Recoding Astrology: The Accommodation of Foreign Astrology in Late Imperial China
Dr. Chang Che-chia
Chinese natal astrology has been greatly influenced by the Ptolemaic model. First, Buddhist monks introduced the system in the Indian-style, while later Islamic astronomers and Jesuits brought in Arabic and European astrology respectively. Translation is the essential activity in transmitting foreign astrology, however, translation is more sophisticated than mechanically transliterating a text’s literal meaning from one language to another.
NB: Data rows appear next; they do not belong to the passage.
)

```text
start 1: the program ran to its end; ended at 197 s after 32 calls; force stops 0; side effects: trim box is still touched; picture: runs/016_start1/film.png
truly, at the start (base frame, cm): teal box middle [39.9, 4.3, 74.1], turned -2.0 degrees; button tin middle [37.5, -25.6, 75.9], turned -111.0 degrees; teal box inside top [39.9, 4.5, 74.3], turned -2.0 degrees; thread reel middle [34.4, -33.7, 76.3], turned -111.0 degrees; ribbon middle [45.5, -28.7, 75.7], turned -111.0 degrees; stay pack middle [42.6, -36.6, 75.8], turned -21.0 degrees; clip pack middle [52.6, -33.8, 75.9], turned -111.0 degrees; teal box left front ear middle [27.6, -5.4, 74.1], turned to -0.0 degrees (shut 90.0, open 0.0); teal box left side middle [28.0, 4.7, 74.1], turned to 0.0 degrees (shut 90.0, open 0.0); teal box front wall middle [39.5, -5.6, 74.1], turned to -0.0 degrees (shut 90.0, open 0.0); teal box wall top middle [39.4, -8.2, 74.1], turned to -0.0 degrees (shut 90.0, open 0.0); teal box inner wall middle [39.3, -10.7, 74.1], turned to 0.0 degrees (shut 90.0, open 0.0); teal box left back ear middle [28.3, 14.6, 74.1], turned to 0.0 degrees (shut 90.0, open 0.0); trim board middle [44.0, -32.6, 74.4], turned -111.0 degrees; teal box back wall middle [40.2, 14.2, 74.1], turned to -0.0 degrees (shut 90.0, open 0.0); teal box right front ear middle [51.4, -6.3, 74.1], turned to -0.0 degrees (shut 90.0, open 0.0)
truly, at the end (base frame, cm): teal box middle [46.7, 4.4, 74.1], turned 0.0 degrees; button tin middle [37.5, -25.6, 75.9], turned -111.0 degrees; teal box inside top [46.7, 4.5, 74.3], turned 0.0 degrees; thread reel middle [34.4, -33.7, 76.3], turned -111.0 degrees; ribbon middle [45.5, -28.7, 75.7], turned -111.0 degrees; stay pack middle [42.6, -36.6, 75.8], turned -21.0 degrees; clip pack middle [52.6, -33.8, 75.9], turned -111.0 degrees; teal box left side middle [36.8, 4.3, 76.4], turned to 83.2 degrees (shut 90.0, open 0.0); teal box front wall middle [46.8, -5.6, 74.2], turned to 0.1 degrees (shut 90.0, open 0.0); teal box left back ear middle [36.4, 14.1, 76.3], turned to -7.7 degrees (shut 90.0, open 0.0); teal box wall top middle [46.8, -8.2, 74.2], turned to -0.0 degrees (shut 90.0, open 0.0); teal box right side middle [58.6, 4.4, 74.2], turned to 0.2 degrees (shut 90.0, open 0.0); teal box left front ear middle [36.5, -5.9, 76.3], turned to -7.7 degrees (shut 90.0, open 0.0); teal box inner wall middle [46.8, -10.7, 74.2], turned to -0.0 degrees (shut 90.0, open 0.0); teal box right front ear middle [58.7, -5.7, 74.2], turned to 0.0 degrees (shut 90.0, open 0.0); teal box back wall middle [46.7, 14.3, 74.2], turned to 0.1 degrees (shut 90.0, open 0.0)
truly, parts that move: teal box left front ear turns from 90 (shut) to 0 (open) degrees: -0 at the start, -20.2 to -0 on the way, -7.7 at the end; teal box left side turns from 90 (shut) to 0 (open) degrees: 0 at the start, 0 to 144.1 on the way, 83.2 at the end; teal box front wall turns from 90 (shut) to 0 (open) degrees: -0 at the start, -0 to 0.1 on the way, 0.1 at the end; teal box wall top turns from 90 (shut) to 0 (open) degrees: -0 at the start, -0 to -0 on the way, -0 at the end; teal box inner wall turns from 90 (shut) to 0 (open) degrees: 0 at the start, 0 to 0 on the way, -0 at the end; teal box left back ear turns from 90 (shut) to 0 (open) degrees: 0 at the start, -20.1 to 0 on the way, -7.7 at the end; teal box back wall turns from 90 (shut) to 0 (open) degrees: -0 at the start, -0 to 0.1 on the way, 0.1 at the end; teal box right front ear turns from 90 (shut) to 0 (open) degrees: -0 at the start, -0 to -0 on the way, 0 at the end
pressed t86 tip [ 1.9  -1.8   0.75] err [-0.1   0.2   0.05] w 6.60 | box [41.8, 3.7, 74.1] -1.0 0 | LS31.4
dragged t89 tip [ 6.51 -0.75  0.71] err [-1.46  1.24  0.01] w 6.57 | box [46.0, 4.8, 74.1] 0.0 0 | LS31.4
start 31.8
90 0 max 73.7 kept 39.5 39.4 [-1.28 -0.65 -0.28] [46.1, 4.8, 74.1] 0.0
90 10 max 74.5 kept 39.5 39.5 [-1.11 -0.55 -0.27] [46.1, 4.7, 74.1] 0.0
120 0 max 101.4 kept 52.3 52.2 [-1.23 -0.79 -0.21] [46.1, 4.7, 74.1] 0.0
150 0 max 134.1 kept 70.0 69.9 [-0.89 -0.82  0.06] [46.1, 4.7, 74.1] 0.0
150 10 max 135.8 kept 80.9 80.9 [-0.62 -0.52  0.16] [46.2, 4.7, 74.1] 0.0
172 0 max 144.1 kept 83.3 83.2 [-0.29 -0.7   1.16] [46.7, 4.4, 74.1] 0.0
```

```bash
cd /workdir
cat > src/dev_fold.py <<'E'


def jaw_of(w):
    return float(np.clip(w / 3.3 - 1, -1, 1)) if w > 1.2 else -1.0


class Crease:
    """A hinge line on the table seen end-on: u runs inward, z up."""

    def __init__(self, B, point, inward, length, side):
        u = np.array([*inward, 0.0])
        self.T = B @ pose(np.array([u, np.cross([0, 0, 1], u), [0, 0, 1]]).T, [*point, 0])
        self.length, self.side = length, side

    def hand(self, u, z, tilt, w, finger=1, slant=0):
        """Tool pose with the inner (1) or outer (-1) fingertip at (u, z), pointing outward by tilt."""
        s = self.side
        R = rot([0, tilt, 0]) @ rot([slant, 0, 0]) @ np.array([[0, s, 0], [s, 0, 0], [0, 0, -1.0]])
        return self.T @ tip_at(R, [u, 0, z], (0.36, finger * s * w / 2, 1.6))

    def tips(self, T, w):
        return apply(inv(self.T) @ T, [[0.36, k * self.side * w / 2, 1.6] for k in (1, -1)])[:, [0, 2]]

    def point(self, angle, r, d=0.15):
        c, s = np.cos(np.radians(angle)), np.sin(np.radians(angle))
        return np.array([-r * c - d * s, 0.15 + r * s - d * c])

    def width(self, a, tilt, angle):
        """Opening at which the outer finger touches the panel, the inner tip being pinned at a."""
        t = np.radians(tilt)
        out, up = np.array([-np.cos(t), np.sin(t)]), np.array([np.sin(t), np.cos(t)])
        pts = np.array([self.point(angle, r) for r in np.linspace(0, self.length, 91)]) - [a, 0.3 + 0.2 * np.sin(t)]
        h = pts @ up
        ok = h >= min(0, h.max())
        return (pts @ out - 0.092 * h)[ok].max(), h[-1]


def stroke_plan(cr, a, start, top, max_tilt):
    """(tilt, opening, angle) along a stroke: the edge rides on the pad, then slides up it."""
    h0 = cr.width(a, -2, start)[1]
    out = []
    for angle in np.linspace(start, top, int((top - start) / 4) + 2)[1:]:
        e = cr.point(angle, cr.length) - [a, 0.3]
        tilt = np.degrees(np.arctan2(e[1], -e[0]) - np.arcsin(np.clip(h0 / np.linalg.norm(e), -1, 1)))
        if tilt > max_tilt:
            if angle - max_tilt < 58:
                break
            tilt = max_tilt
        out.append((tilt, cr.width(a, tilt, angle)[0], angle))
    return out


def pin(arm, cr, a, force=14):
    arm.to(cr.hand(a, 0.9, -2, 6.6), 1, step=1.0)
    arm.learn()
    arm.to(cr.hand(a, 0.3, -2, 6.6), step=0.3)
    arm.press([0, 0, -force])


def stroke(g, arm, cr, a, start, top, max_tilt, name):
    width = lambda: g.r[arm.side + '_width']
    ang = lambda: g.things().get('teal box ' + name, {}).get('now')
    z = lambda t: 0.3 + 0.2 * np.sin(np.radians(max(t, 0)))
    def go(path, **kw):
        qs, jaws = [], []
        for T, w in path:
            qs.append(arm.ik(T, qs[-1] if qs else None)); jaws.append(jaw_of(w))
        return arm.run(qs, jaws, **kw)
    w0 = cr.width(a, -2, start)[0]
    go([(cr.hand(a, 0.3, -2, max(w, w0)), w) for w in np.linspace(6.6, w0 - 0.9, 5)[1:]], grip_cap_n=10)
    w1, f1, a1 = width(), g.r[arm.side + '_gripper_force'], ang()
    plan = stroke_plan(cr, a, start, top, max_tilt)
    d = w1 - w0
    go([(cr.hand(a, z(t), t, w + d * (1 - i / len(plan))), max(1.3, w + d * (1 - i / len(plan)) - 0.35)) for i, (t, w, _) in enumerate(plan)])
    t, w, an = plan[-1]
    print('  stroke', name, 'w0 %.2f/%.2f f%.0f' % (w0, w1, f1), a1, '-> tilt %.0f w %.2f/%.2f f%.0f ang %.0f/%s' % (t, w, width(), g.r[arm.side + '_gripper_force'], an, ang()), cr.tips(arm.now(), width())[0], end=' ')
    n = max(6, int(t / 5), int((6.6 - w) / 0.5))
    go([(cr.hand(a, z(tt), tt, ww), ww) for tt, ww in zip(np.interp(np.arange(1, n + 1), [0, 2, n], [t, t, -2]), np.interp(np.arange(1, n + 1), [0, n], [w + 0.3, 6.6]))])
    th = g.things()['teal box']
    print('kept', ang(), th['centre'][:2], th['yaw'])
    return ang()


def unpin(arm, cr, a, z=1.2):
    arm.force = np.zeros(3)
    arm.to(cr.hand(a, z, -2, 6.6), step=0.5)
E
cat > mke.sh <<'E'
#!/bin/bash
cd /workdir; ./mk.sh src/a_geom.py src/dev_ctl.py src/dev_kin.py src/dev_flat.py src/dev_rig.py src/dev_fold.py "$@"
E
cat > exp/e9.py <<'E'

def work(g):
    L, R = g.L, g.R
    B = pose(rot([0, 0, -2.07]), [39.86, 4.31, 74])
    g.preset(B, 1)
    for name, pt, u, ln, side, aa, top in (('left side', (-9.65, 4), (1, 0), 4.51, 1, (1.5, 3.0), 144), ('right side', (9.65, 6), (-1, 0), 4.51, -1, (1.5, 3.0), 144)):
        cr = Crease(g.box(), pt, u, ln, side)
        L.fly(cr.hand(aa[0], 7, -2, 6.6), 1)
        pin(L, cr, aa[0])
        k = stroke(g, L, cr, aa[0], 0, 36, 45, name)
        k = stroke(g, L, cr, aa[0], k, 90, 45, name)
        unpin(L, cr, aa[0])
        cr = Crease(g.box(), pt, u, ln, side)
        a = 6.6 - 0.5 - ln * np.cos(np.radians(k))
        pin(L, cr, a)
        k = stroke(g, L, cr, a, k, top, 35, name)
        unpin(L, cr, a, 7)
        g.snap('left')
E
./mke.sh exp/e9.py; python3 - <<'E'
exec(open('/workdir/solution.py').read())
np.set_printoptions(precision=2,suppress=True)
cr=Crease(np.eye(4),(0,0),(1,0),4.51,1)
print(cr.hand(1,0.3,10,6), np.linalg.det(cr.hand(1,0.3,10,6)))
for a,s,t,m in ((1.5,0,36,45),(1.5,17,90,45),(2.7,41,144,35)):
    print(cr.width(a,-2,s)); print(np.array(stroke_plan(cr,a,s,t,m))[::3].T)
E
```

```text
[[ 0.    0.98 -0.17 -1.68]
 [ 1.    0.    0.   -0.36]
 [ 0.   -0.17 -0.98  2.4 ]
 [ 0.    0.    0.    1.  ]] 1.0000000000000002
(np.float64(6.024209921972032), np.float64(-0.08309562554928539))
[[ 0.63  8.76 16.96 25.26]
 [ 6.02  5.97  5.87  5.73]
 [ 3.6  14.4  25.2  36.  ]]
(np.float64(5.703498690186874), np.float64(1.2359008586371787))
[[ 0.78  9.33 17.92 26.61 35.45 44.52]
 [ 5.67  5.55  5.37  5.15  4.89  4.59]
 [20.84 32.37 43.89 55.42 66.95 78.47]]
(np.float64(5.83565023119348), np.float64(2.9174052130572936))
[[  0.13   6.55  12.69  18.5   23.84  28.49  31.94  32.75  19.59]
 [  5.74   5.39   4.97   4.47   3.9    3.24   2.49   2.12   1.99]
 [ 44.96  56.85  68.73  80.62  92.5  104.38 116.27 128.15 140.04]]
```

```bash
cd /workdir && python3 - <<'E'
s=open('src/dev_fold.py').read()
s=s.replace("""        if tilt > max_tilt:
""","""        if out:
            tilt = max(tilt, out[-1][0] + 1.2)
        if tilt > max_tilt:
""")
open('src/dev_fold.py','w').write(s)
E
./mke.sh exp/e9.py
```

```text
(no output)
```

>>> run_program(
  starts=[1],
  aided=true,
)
After examining the process of astrological translation, we identified that, even though some translators intended to be loyal to the original and avoid the translation becoming confused with local cultural ideas, the Chinese recipient would push the translator to adapt the contents of the astrology to suit the local needs. The famous Sutra of Lodges and Planets (xiuyao jing) is the most representative example. In light of the Chinese users’ complaints, Master Amoghavajra (705-774) asked a student to revise his earlier translation of the Indian texts into a new edition, in order to adapt the astrology to the Chinese calendar and cosmology of twenty-eight lunar lodges. Even for those translators who did not adjust themselves, the later generations of Chinese readers would make efforts to integrate the foreign ideas in the domestic system into a Sinicized system. The emergence of the Five-Planets astrology in the late Medieval Ages and the Qing astrologers’ adoption of the Jesuit methods exemplify this tendency. Thus Chinese users could benefit from the merits of the foreign methods, and the techniques bred in exotic cultures were also modified in order to meet the needs of the local clients. As such, the development of the history of Chinese astrology is a continuous display with foreign cultures. The case of Chinese astrology could serve as a miniature of the Chinese pattern of the flexible as well as critical acceptance of the foreign things.